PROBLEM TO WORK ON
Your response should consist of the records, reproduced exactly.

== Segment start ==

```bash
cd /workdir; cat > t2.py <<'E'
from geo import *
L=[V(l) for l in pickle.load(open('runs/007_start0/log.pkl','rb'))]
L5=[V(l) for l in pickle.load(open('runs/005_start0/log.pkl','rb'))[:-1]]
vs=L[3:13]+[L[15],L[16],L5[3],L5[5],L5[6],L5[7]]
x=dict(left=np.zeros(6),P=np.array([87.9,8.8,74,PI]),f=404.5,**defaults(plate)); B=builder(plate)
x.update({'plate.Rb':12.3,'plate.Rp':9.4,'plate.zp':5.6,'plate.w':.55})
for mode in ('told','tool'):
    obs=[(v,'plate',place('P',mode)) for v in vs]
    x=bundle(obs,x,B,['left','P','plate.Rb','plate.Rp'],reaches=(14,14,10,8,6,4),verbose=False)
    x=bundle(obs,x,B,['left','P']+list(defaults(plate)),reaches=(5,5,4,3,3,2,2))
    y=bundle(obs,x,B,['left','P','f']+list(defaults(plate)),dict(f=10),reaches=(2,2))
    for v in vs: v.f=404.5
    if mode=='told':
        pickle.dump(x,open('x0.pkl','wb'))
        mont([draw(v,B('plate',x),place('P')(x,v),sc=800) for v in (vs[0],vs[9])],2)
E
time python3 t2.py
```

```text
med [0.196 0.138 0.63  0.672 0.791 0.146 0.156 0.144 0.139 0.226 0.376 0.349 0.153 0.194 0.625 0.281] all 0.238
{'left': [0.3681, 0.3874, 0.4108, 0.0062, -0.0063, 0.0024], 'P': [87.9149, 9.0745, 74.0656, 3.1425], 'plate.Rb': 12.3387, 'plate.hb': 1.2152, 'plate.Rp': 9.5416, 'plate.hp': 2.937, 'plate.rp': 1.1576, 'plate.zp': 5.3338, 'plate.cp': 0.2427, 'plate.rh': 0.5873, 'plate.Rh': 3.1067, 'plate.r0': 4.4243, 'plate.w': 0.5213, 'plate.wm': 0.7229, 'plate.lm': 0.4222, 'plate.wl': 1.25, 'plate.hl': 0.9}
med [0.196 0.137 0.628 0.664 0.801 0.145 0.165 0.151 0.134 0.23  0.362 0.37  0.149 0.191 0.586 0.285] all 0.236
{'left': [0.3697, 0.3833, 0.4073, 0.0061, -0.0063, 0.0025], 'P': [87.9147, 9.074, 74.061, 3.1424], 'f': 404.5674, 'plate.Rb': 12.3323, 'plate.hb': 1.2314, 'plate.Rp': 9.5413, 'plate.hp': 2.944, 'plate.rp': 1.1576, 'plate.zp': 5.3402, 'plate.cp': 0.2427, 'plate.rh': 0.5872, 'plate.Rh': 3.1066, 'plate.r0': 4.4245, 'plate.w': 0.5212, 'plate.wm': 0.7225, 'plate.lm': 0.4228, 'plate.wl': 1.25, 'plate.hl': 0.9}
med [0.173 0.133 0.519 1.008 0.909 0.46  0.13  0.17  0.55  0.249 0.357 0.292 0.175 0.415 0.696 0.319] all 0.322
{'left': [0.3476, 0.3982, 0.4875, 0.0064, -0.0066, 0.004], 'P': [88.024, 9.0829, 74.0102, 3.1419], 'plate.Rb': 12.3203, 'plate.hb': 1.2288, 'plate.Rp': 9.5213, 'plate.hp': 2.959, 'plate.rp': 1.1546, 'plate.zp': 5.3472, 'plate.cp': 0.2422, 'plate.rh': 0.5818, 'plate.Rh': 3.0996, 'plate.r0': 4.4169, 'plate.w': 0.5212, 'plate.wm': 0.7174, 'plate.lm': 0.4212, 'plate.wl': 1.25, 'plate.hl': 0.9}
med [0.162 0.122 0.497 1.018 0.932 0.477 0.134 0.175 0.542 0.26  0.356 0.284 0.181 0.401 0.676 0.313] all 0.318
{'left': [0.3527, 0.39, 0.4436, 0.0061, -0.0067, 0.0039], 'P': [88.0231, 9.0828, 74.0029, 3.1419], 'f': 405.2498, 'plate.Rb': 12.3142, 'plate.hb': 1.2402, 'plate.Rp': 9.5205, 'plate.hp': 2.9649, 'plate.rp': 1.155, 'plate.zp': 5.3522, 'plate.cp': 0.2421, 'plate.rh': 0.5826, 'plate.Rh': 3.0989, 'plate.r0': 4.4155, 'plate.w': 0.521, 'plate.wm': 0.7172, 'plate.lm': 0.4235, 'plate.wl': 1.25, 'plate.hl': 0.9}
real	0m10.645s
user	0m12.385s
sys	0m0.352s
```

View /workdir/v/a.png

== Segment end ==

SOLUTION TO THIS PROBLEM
```bash
cd /workdir; cat > t2.py <<'E'
from geo import *
L=[V(l) for l in pickle.load(open('runs/007_start0/log.pkl','rb'))]
L5=[V(l) for l in pickle.load(open('runs/005_start0/log.pkl','rb'))[:-1]]
vs=L[3:13]+[L[15],L[16],L5[3],L5[5],L5[6],L5[7]]
x=dict(left=np.zeros(6),P=np.array([87.9,8.8,74,PI]),f=404.5,**defaults(plate)); B=builder(plate)
x.update({'plate.Rb':12.3,'plate.Rp':9.4,'plate.zp':5.6,'plate.w':.55})
for mode in ('told','tool'):
    obs=[(v,'plate',place('P',mode)) for v in vs]
    x=bundle(obs,x,B,['left','P','plate.Rb','plate.Rp'],reaches=(14,14,10,8,6,4),verbose=False)
    x=bundle(obs,x,B,['left','P']+list(defaults(plate)),reaches=(5,5,4,3,3,2,2))
    y=bundle(obs,x,B,['left','P','f']+list(defaults(plate)),dict(f=10),reaches=(2,2))
    for v in vs: v.f=404.5
    if mode=='told':
        pickle.dump(x,open('x0.pkl','wb'))
        mont([draw(v,B('plate',x),place('P')(x,v),sc=800) for v in (vs[0],vs[9])],2)
E
time python3 t2.py
```

```text
med [0.196 0.138 0.63  0.672 0.791 0.146 0.156 0.144 0.139 0.226 0.376 0.349 0.153 0.194 0.625 0.281] all 0.238
{'left': [0.3681, 0.3874, 0.4108, 0.0062, -0.0063, 0.0024], 'P': [87.9149, 9.0745, 74.0656, 3.1425], 'plate.Rb': 12.3387, 'plate.hb': 1.2152, 'plate.Rp': 9.5416, 'plate.hp': 2.937, 'plate.rp': 1.1576, 'plate.zp': 5.3338, 'plate.cp': 0.2427, 'plate.rh': 0.5873, 'plate.Rh': 3.1067, 'plate.r0': 4.4243, 'plate.w': 0.5213, 'plate.wm': 0.7229, 'plate.lm': 0.4222, 'plate.wl': 1.25, 'plate.hl': 0.9}
med [0.196 0.137 0.628 0.664 0.801 0.145 0.165 0.151 0.134 0.23  0.362 0.37  0.149 0.191 0.586 0.285] all 0.236
{'left': [0.3697, 0.3833, 0.4073, 0.0061, -0.0063, 0.0025], 'P': [87.9147, 9.074, 74.061, 3.1424], 'f': 404.5674, 'plate.Rb': 12.3323, 'plate.hb': 1.2314, 'plate.Rp': 9.5413, 'plate.hp': 2.944, 'plate.rp': 1.1576, 'plate.zp': 5.3402, 'plate.cp': 0.2427, 'plate.rh': 0.5872, 'plate.Rh': 3.1066, 'plate.r0': 4.4245, 'plate.w': 0.5212, 'plate.wm': 0.7225, 'plate.lm': 0.4228, 'plate.wl': 1.25, 'plate.hl': 0.9}
med [0.173 0.133 0.519 1.008 0.909 0.46  0.13  0.17  0.55  0.249 0.357 0.292 0.175 0.415 0.696 0.319] all 0.322
{'left': [0.3476, 0.3982, 0.4875, 0.0064, -0.0066, 0.004], 'P': [88.024, 9.0829, 74.0102, 3.1419], 'plate.Rb': 12.3203, 'plate.hb': 1.2288, 'plate.Rp': 9.5213, 'plate.hp': 2.959, 'plate.rp': 1.1546, 'plate.zp': 5.3472, 'plate.cp': 0.2422, 'plate.rh': 0.5818, 'plate.Rh': 3.0996, 'plate.r0': 4.4169, 'plate.w': 0.5212, 'plate.wm': 0.7174, 'plate.lm': 0.4212, 'plate.wl': 1.25, 'plate.hl': 0.9}
med [0.162 0.122 0.497 1.018 0.932 0.477 0.134 0.175 0.542 0.26  0.356 0.284 0.181 0.401 0.676 0.313] all 0.318
{'left': [0.3527, 0.39, 0.4436, 0.0061, -0.0067, 0.0039], 'P': [88.0231, 9.0828, 74.0029, 3.1419], 'f': 405.2498, 'plate.Rb': 12.3142, 'plate.hb': 1.2402, 'plate.Rp': 9.5205, 'plate.hp': 2.9649, 'plate.rp': 1.155, 'plate.zp': 5.3522, 'plate.cp': 0.2421, 'plate.rh': 0.5826, 'plate.Rh': 3.0989, 'plate.r0': 4.4155, 'plate.w': 0.521, 'plate.wm': 0.7172, 'plate.lm': 0.4235, 'plate.wl': 1.25, 'plate.hl': 0.9}
real	0m10.645s
user	0m12.385s
sys	0m0.352s
```

View /workdir/v/a.png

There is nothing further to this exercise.